NASW Health Care Reform Roundup – August 5, 2009

Legislation

The Energy and Commerce Committee reached a deal on America’s Affordable Health Choice Act of 2009, H.R. 3200. The Ways and Means Committee and Education and Labor Committee had already reported the bill out of committee. On the Senate side, the Senate Finance Committee has six members meeting to reconcile differences.

Legislative Climate

With the House in recess and the Senate headed out on Aug. 7, the nature of the health care reform discussion has shifted.  Rather than worrying about legislative minutiae that can’t be resolved until September, both parties are now focused on how to explain the issue once they’re back home in their respective districts and states.  On one hand, both Democrats and Republicans need a narrative that is simple enough to understand, but not so simple that it insults voters’ intelligence and oversimplifies a complex issue.

President Obama has travel plans throughout the West to sell his understanding of recent developments.  Meanwhile, Democrats of every stripe (progressive, conservative Blue Dogs, and others) will be sharing their experiences with voters, while Republicans face the challenge of explaining to voters why Democrat-driven reform constitutes a needless and expensive government takeover.

Meetings Attended

NASW has attended several meetings on health care reform over the past week, including:

  • Alliance for Health Reform briefing on Financing Health Care Reform.
  • Families USA field organizing meetings.
  • Meeting with representatives of non-medical professions concerned with coverage requirements in health care reform.

· Conference call with Health and Human Services (HHS) Secretary Kathleen Sibelius and Mary Wakefield, Administrator of the Health Resources and Services Administration (HRSA) regarding new funding for health care professions training.  See http://www.hhs.gov/news/press/2009pres/07/20090728c.html for the press release.

Conference call with Tina Tchen, White House Office of Public Engagement and with Christina Romer, Chair, Council of Economic Advisors (CEA) regarding  small business and health care reform.  See http://www.whitehouse.gov/blog/Weekly-Address-Health-Insurance-Reform-Small-Business-and-Your-Questions/ for a video by the President, as well as links to the findings in the report.

  • Meeting with Dr. Mary Wakefield, Administrator, Health Resources and Services Administration (HRSA) and additional HRSA staff on areas of mutual interest regarding the health care professions.  Dr. Wakefield expressed support for the importance of social workers in health care.

Letters

  • NASW sent a letter of support for H.R. 3200 to Speaker Pelosi, Chairmen Waxman, Miller and Rangel.

Resources

Families USA has an August Recess Tool Kit available on their Web site for outreach efforts to members of Congress during the August recess. It’s a one-stop shop of tools and resources to help you galvanize your communities around the message that health reform cannot wait.

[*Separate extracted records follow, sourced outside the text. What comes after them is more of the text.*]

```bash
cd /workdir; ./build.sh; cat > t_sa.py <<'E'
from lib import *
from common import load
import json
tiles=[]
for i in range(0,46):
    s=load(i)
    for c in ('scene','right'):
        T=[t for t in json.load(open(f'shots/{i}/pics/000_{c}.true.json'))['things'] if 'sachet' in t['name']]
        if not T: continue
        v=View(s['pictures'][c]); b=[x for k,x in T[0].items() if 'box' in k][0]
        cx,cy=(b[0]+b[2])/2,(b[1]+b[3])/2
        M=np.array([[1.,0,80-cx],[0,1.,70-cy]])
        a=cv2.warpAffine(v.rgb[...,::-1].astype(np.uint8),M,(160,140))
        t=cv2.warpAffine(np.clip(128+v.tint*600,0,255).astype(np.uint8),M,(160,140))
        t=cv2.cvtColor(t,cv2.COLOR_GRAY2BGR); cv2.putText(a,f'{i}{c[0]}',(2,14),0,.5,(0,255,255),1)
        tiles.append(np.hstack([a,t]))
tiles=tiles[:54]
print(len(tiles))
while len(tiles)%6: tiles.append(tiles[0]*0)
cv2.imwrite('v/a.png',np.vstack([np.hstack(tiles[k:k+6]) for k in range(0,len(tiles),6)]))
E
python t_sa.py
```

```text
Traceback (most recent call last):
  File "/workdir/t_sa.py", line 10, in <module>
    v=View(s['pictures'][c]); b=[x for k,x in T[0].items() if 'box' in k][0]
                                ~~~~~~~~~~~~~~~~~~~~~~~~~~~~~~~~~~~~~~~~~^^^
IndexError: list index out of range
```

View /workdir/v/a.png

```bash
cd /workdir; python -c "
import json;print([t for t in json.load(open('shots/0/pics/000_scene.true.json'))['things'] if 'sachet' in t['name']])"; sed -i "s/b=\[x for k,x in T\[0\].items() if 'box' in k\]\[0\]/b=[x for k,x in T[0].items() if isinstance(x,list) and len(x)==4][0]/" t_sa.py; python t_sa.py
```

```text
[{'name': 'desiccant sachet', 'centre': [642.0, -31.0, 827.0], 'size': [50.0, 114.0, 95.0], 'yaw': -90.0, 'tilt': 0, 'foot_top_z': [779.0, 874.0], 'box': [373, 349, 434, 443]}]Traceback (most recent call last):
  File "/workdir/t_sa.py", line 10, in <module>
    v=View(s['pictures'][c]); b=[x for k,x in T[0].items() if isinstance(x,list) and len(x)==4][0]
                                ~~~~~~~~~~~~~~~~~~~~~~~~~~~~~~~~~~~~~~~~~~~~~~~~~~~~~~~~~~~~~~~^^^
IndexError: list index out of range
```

For ongoing information, please visit our health care page.

Keep up with the latest from NASW on Facebook, Twitter, and the NASW Advocacy Blog.  We want your feedback:  post to the Wall and leave your comments on the blog.

The White House has posted eight benefits of Health Insurance Reform and asked people to comment on them.  You can go to the Slide Share Web page and comment on them.

The White House Council of Economic Advisors released a report about the Economic Effects of Health Care Reform on Small Businesses and their Employees.

One comment

  1. Social Workers should be concerned regarding the absence of Tort Reform in any of the Congressional bills. One step in cutting health care costs is to remove the need for “defensive medicine”–tons of needless tests ordered to avoid a malpractice suit. How many of us practice defensively as well?

    Additionally, Social Workers need to advocate toward health care models focused on “Medical Homes” and how we are well-qualified as care managers in this model. Right now the system is too fragmented–both publicly and privately-funded.

    Any single-payer system (public or private) is going to kill competition in the health care arena. That brings the bar for patient care DOWN, not up.